Elasticsearch is a distributed, free and open search and analytics engine for all types of data, including textual, numerical, geo-spatial, structured, and unstructured. Elasticsearch is built on Apache Lucene and was first released in 2010 by Elasticsearch N.V. (now known as Elastic). Known for its simple REST APIs, distributed nature, speed, and scalability, Elasticsearch is the central component of the Elastic Stack, a set of free and open tools for data ingestion, enrichment, storage, analysis, and visualization. Commonly referred to as the ELK Stack (after Elasticsearch, Logstash, and Kibana), the Elastic Stack now includes a rich collection of lightweight shipping agents known as Beats for sending data to Elasticsearch.
Why Elastic Search ?
It is because users are forever searching weather it is an e-commerce site, social media handle or anything else.
Elasticsearch is fast. Because Elasticsearch is built on top of Lucene, it excels at full-text search. Elasticsearch is also a near real-time search platform, meaning the latency from the time a document is indexed until it becomes searchable is very short — typically one second. As a result, Elasticsearch is well suited for time-sensitive use cases such as security analytics and infrastructure monitoring.
Elasticsearch is distributed by nature. The documents stored in Elasticsearch are distributed across different containers known as shards, which are duplicated to provide redundant copies of the data in case of hardware failure. The distributed nature of Elasticsearch allows it to scale out to hundreds (or even thousands) of servers and handle petabytes of data.

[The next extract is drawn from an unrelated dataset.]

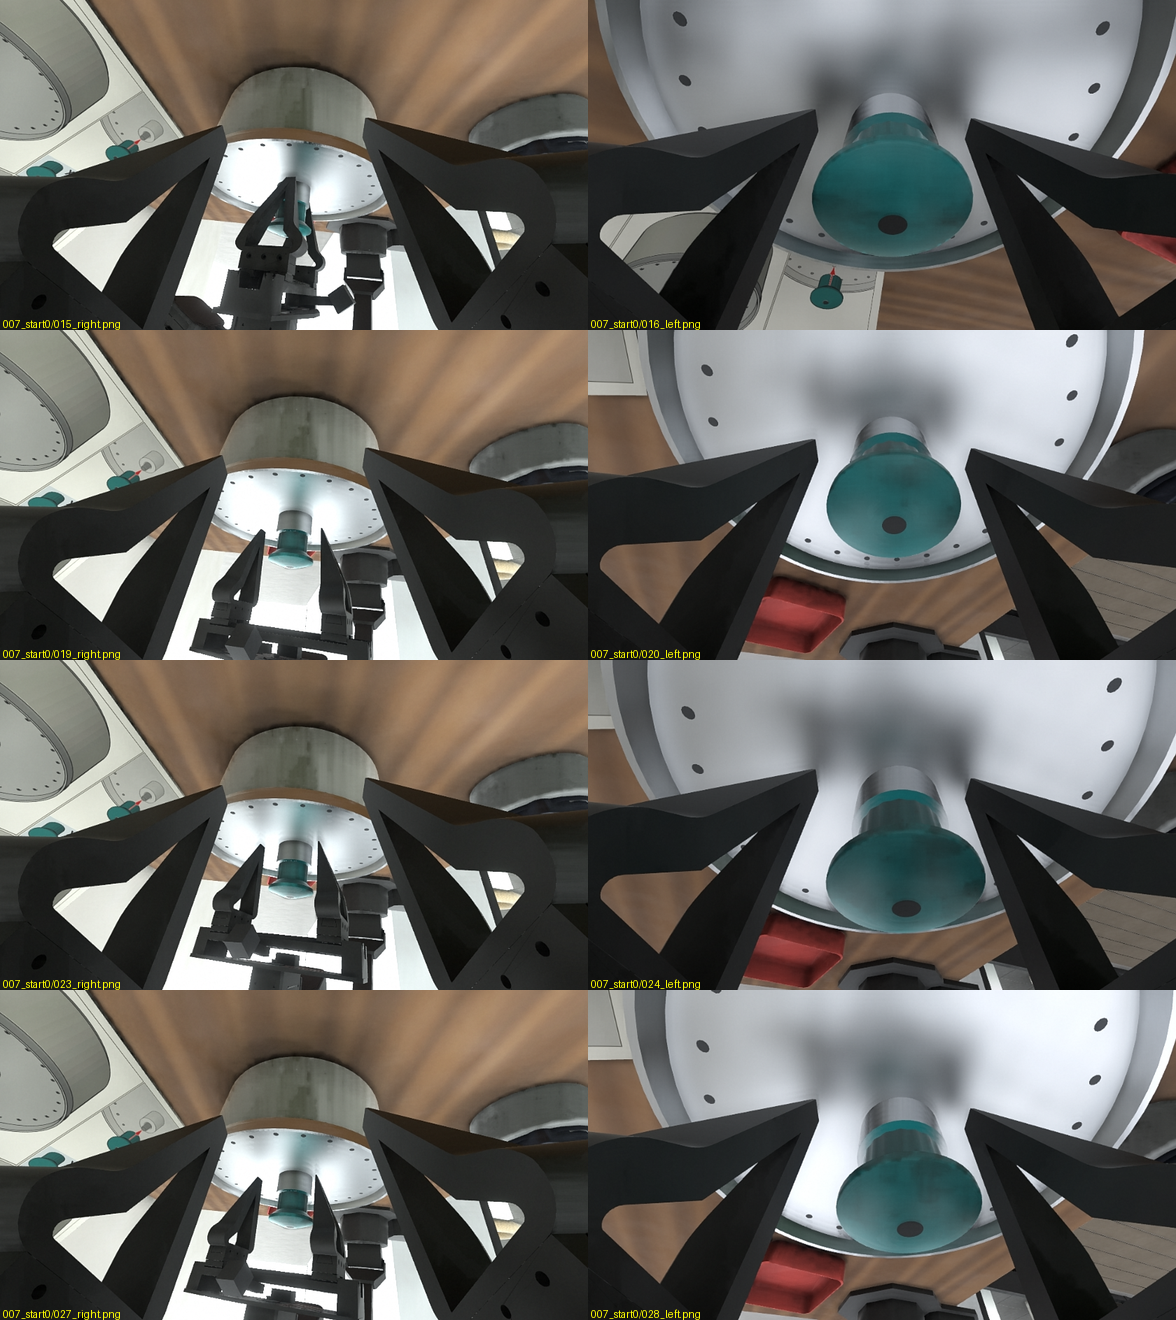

Features of Elastic Search
- Distributed
- Open-source
- NoSQL
- JSON based
- RESTful
- Logs, Metrices
How does Elastic Search works ?
Raw data flows into Elasticsearch from a variety of sources, including logs, system metrics, and web applications. Data ingestion is the process by which this raw data is parsed, normalized, and enriched before it is indexed in Elasticsearch. Once indexed in Elasticsearch, users can run complex queries against their data and use aggregations to retrieve complex summaries of their data. From Kibana, users can create powerful visualizations of their data, share dashboards, and manage the Elastic Stack.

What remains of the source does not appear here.